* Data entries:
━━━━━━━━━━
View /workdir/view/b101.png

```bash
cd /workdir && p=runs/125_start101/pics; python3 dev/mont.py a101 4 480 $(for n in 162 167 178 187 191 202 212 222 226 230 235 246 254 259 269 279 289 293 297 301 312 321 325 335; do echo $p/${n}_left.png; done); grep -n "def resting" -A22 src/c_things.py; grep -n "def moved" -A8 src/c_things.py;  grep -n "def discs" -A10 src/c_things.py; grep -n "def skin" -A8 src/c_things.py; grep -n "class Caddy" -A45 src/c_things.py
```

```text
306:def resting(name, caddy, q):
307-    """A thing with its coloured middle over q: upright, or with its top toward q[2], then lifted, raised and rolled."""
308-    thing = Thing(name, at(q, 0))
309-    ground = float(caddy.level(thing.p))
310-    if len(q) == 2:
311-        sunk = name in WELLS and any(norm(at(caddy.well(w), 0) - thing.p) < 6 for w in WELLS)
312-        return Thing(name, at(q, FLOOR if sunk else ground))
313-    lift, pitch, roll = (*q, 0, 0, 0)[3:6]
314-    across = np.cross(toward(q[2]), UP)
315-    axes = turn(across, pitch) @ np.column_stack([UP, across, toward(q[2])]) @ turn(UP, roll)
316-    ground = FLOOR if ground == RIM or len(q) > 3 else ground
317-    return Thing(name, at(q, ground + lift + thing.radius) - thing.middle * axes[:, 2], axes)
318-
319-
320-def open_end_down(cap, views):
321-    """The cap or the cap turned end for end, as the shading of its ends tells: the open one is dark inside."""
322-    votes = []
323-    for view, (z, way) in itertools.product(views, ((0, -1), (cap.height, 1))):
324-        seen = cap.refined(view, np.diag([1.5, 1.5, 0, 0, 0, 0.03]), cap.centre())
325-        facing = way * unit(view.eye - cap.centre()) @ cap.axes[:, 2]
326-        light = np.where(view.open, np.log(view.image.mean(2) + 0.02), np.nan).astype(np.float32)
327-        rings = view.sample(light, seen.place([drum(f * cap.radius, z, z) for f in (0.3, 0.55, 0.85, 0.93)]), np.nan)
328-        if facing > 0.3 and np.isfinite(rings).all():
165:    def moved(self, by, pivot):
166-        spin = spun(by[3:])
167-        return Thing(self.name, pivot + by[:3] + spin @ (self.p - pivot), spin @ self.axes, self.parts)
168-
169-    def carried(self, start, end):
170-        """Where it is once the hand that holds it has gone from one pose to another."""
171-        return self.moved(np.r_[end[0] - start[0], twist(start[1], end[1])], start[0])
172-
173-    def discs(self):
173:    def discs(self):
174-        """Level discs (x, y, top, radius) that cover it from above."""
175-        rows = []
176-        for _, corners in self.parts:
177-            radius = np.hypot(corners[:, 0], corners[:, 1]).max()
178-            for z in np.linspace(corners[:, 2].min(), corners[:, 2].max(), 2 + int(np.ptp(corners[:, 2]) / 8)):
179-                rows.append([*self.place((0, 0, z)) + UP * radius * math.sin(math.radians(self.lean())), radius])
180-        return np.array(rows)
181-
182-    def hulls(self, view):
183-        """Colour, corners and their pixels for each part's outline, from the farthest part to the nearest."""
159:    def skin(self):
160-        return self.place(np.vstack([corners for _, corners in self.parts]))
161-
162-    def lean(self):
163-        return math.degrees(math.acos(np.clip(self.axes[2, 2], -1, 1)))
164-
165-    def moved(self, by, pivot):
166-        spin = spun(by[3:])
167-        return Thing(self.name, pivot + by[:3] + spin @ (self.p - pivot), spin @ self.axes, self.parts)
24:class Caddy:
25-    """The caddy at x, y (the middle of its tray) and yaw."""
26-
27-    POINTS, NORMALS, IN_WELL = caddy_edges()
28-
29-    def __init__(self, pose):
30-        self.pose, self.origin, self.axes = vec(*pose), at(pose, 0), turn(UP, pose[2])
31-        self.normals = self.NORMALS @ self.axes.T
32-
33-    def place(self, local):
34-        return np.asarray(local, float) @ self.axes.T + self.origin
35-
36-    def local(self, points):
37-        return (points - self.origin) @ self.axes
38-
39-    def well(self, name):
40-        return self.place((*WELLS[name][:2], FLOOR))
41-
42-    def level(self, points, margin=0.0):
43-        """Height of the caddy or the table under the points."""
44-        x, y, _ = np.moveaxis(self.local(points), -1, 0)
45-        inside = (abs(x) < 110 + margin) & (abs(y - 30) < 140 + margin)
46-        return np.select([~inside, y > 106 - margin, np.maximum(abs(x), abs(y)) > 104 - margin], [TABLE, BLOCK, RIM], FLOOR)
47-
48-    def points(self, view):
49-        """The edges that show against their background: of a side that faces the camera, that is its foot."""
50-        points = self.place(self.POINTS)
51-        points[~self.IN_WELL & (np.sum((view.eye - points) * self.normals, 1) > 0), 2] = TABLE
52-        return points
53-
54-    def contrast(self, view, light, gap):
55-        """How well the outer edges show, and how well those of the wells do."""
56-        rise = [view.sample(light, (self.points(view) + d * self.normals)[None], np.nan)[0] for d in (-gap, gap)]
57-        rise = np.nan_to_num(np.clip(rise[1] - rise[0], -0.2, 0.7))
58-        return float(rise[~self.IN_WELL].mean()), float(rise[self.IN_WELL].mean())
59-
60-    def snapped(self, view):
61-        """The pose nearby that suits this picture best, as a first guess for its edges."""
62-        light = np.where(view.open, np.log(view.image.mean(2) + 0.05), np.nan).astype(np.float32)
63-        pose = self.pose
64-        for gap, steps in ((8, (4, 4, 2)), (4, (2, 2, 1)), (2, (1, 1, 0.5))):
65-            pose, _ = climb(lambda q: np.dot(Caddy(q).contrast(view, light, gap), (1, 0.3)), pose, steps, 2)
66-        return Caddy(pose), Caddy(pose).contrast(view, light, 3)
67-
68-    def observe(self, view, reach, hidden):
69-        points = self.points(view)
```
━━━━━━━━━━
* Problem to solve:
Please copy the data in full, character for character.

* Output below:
View /workdir/view/b101.png

```bash
cd /workdir && p=runs/125_start101/pics; python3 dev/mont.py a101 4 480 $(for n in 162 167 178 187 191 202 212 222 226 230 235 246 254 259 269 279 289 293 297 301 312 321 325 335; do echo $p/${n}_left.png; done); grep -n "def resting" -A22 src/c_things.py; grep -n "def moved" -A8 src/c_things.py;  grep -n "def discs" -A10 src/c_things.py; grep -n "def skin" -A8 src/c_things.py; grep -n "class Caddy" -A45 src/c_things.py
```

```text
306:def resting(name, caddy, q):
307-    """A thing with its coloured middle over q: upright, or with its top toward q[2], then lifted, raised and rolled."""
308-    thing = Thing(name, at(q, 0))
309-    ground = float(caddy.level(thing.p))
310-    if len(q) == 2:
311-        sunk = name in WELLS and any(norm(at(caddy.well(w), 0) - thing.p) < 6 for w in WELLS)
312-        return Thing(name, at(q, FLOOR if sunk else ground))
313-    lift, pitch, roll = (*q, 0, 0, 0)[3:6]
314-    across = np.cross(toward(q[2]), UP)
315-    axes = turn(across, pitch) @ np.column_stack([UP, across, toward(q[2])]) @ turn(UP, roll)
316-    ground = FLOOR if ground == RIM or len(q) > 3 else ground
317-    return Thing(name, at(q, ground + lift + thing.radius) - thing.middle * axes[:, 2], axes)
318-
319-
320-def open_end_down(cap, views):
321-    """The cap or the cap turned end for end, as the shading of its ends tells: the open one is dark inside."""
322-    votes = []
323-    for view, (z, way) in itertools.product(views, ((0, -1), (cap.height, 1))):
324-        seen = cap.refined(view, np.diag([1.5, 1.5, 0, 0, 0, 0.03]), cap.centre())
325-        facing = way * unit(view.eye - cap.centre()) @ cap.axes[:, 2]
326-        light = np.where(view.open, np.log(view.image.mean(2) + 0.02), np.nan).astype(np.float32)
327-        rings = view.sample(light, seen.place([drum(f * cap.radius, z, z) for f in (0.3, 0.55, 0.85, 0.93)]), np.nan)
328-        if facing > 0.3 and np.isfinite(rings).all():
165:    def moved(self, by, pivot):
166-        spin = spun(by[3:])
167-        return Thing(self.name, pivot + by[:3] + spin @ (self.p - pivot), spin @ self.axes, self.parts)
168-
169-    def carried(self, start, end):
170-        """Where it is once the hand that holds it has gone from one pose to another."""
171-        return self.moved(np.r_[end[0] - start[0], twist(start[1], end[1])], start[0])
172-
173-    def discs(self):
173:    def discs(self):
174-        """Level discs (x, y, top, radius) that cover it from above."""
175-        rows = []
176-        for _, corners in self.parts:
177-            radius = np.hypot(corners[:, 0], corners[:, 1]).max()
178-            for z in np.linspace(corners[:, 2].min(), corners[:, 2].max(), 2 + int(np.ptp(corners[:, 2]) / 8)):
179-                rows.append([*self.place((0, 0, z)) + UP * radius * math.sin(math.radians(self.lean())), radius])
180-        return np.array(rows)
181-
182-    def hulls(self, view):
183-        """Colour, corners and their pixels for each part's outline, from the farthest part to the nearest."""
159:    def skin(self):
160-        return self.place(np.vstack([corners for _, corners in self.parts]))
161-
162-    def lean(self):
163-        return math.degrees(math.acos(np.clip(self.axes[2, 2], -1, 1)))
164-
165-    def moved(self, by, pivot):
166-        spin = spun(by[3:])
167-        return Thing(self.name, pivot + by[:3] + spin @ (self.p - pivot), spin @ self.axes, self.parts)
24:class Caddy:
25-    """The caddy at x, y (the middle of its tray) and yaw."""
26-
27-    POINTS, NORMALS, IN_WELL = caddy_edges()
28-
29-    def __init__(self, pose):
30-        self.pose, self.origin, self.axes = vec(*pose), at(pose, 0), turn(UP, pose[2])
31-        self.normals = self.NORMALS @ self.axes.T
32-
33-    def place(self, local):
34-        return np.asarray(local, float) @ self.axes.T + self.origin
35-
36-    def local(self, points):
37-        return (points - self.origin) @ self.axes
38-
39-    def well(self, name):
40-        return self.place((*WELLS[name][:2], FLOOR))
41-
42-    def level(self, points, margin=0.0):
43-        """Height of the caddy or the table under the points."""
44-        x, y, _ = np.moveaxis(self.local(points), -1, 0)
45-        inside = (abs(x) < 110 + margin) & (abs(y - 30) < 140 + margin)
46-        return np.select([~inside, y > 106 - margin, np.maximum(abs(x), abs(y)) > 104 - margin], [TABLE, BLOCK, RIM], FLOOR)
47-
48-    def points(self, view):
49-        """The edges that show against their background: of a side that faces the camera, that is its foot."""
50-        points = self.place(self.POINTS)
51-        points[~self.IN_WELL & (np.sum((view.eye - points) * self.normals, 1) > 0), 2] = TABLE
52-        return points
53-
54-    def contrast(self, view, light, gap):
55-        """How well the outer edges show, and how well those of the wells do."""
56-        rise = [view.sample(light, (self.points(view) + d * self.normals)[None], np.nan)[0] for d in (-gap, gap)]
57-        rise = np.nan_to_num(np.clip(rise[1] - rise[0], -0.2, 0.7))
58-        return float(rise[~self.IN_WELL].mean()), float(rise[self.IN_WELL].mean())
59-
60-    def snapped(self, view):
61-        """The pose nearby that suits this picture best, as a first guess for its edges."""
62-        light = np.where(view.open, np.log(view.image.mean(2) + 0.05), np.nan).astype(np.float32)
63-        pose = self.pose
64-        for gap, steps in ((8, (4, 4, 2)), (4, (2, 2, 1)), (2, (1, 1, 0.5))):
65-            pose, _ = climb(lambda q: np.dot(Caddy(q).contrast(view, light, gap), (1, 0.3)), pose, steps, 2)
66-        return Caddy(pose), Caddy(pose).contrast(view, light, 3)
67-
68-    def observe(self, view, reach, hidden):
69-        points = self.points(view)
```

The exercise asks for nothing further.